The TED system can be configured and monitored via a browser interface (IE, Firefox, Chrome, or Safari).

□ Download the TED 5000 installation instructions and install the software.

□ Open a browser window and type in the following URL: http://TED5000.

This will open the Footprints software program and allow us to configure the TED hardware. We will configure two MTUs:

□ Click on the Edit tab.

□ Choose “System Setting Software” at the top of the Footprints screen.

□ Click on the “System Layout” tab.

□ Enter two MTUs and one display.

□ Set display voltage as 240 V and MTU connection type as “120/240V(BK, WH, RD)” for both MTU 1 and MTU 2.

□ Check that you would like to modify the MTU configuration: “Yes.”

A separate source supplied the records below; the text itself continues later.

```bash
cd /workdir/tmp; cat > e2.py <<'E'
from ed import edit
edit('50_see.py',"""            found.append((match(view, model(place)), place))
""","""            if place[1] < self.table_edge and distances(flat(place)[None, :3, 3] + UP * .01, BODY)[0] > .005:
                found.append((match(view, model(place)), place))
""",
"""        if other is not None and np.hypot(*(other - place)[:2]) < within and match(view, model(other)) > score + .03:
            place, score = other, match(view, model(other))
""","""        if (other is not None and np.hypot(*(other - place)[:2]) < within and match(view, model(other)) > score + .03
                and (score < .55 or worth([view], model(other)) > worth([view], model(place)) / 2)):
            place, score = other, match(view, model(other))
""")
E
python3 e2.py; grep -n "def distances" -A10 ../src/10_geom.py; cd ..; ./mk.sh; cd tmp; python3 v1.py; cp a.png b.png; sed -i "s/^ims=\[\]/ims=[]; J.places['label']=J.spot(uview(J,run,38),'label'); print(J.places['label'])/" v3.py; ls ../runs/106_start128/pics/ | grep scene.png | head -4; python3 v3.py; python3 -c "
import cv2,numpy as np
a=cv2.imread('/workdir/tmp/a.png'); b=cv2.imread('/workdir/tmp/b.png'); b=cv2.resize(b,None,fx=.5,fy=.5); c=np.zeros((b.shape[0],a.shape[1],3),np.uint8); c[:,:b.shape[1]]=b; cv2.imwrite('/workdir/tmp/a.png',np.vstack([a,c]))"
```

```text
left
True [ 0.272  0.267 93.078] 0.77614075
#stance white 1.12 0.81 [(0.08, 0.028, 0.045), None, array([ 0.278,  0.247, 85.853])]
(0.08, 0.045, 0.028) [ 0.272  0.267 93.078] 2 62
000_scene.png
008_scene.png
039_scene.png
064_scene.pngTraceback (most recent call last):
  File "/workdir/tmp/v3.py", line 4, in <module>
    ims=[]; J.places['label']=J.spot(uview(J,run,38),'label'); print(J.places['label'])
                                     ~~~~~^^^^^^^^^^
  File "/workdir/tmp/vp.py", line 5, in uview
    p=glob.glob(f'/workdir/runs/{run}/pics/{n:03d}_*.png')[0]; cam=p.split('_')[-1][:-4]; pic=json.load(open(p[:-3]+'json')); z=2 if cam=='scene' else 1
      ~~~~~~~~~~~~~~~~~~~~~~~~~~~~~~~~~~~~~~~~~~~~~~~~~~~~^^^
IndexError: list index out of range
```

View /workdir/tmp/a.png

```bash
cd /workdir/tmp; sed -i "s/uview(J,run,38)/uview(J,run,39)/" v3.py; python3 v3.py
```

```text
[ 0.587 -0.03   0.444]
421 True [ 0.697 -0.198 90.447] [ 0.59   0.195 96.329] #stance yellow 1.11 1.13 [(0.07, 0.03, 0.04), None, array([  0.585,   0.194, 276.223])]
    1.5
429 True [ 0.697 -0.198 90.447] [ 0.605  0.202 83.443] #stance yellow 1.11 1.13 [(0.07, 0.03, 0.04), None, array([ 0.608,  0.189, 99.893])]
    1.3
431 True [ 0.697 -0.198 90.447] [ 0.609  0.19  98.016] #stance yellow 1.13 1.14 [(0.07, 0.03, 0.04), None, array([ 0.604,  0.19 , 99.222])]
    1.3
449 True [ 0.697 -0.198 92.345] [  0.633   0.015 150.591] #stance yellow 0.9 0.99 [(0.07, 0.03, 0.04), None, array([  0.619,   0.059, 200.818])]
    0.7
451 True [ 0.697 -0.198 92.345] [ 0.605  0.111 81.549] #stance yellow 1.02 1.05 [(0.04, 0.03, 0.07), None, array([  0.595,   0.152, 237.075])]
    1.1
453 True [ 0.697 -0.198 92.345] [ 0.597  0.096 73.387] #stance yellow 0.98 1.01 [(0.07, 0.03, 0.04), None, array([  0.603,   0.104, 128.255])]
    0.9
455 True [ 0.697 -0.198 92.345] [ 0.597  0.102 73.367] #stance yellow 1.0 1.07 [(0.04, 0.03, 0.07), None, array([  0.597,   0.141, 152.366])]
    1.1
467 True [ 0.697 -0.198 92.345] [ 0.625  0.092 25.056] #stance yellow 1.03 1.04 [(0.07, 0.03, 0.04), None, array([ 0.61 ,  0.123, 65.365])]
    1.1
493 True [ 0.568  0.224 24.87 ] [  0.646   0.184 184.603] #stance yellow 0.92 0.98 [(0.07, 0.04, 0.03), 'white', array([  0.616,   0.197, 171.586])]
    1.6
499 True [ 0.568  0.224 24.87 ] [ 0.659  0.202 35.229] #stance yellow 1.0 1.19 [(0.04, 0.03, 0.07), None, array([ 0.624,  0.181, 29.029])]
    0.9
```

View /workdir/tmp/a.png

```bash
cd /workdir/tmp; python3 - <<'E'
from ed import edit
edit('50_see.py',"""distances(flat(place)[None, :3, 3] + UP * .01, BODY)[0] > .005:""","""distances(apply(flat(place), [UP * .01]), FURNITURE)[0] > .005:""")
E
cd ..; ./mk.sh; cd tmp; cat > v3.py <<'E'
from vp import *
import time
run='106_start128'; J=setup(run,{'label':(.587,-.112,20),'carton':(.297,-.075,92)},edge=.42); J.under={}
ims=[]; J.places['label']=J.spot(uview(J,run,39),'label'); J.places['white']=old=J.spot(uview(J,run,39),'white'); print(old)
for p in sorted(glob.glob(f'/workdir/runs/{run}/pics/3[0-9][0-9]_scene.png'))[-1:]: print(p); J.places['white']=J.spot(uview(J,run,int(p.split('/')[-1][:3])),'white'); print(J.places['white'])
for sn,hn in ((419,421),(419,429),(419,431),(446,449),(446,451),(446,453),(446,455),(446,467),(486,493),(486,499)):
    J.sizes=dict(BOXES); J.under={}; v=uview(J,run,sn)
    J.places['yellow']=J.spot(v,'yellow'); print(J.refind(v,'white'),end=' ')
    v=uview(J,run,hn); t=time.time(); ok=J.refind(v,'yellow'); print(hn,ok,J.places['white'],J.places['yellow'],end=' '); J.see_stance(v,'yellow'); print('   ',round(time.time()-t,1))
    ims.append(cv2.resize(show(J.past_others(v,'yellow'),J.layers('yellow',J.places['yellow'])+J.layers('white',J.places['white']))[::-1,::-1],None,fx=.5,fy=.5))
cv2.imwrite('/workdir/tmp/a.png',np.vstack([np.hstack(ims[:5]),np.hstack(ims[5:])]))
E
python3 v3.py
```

□ Configure MTU 1 to be “Adjusted Load.”

□ Configure MTU 2 to be “Generation.”

□ Click on the “Product Identification” tab and enter the following IDs and descriptions:

□ MTU 1 ID: ___________ ; description: Utility

□ MTU 2 ID: ___________ ; description: PV System

□ Display product: _____ .

□ Click “Next” and fill in “Operational Settings.”

□ Click “Next” and fill in “Display Settings.”

□ Click “Next” and fill in “Footprint Settings.”

□ Click “Next” and click “Update” under “Apply Setting to the Gateway.”

□ Click “Finish.”

The TED dashboard should now display the power in the two circuits—PV and utility feed.

12.13 Certification Testing

Once the system is up and real-time data can be seen displayed on the dashboard, it is time to fill out the certification sheet.

The following information needs to be recorded on the certification sheet (Figure 12.6):

□ Customer name, address, system size

□ Date of certification, person performing certification, lead installer

□ Time, irradiance perpendicular to modules, ambient temperature

□ Model number of DC and AC disconnects; modules

□ Model number of PV breaker and ampacity

□ Inverter(s) model number

□ AC watts now for each inverter

□ Vac L1 neutral, Vac L2 neutral

□ Vac L1 ground (gnd), Vac L1 gnd

□ PV input circuit (string) details: Voc (±), V(+) to gnd, V(–) to gnd

12.14 Troubleshooting

The instructor may at this point introduce one or more system faults. These faults may be indicated by the inverter LEDs and or error codes.

One commonly encountered system fault involves a blown GFCI 1 A fuse at the input of the inverter. The instructor can replace a good fuse with a blown fuse and create a ground fault on one of the PV input circuits.

□ Observe the middle (B) LED. If it is glowing red, there is a ground fault. Perform appropriate troubleshooting procedures.

□ Observe the bottom (C) LED. If it glows yellow for 5 s, goes out for 3 s, and then blinks twice, there is a grid failure. Check the grid voltage and frequency to see if it is within specification.

Other error codes are documented in the SB3000 US Installation Guide, Chapter 10, “Troubleshooting.”

It will be up to individual instructors to fashion other troubleshooting exercises.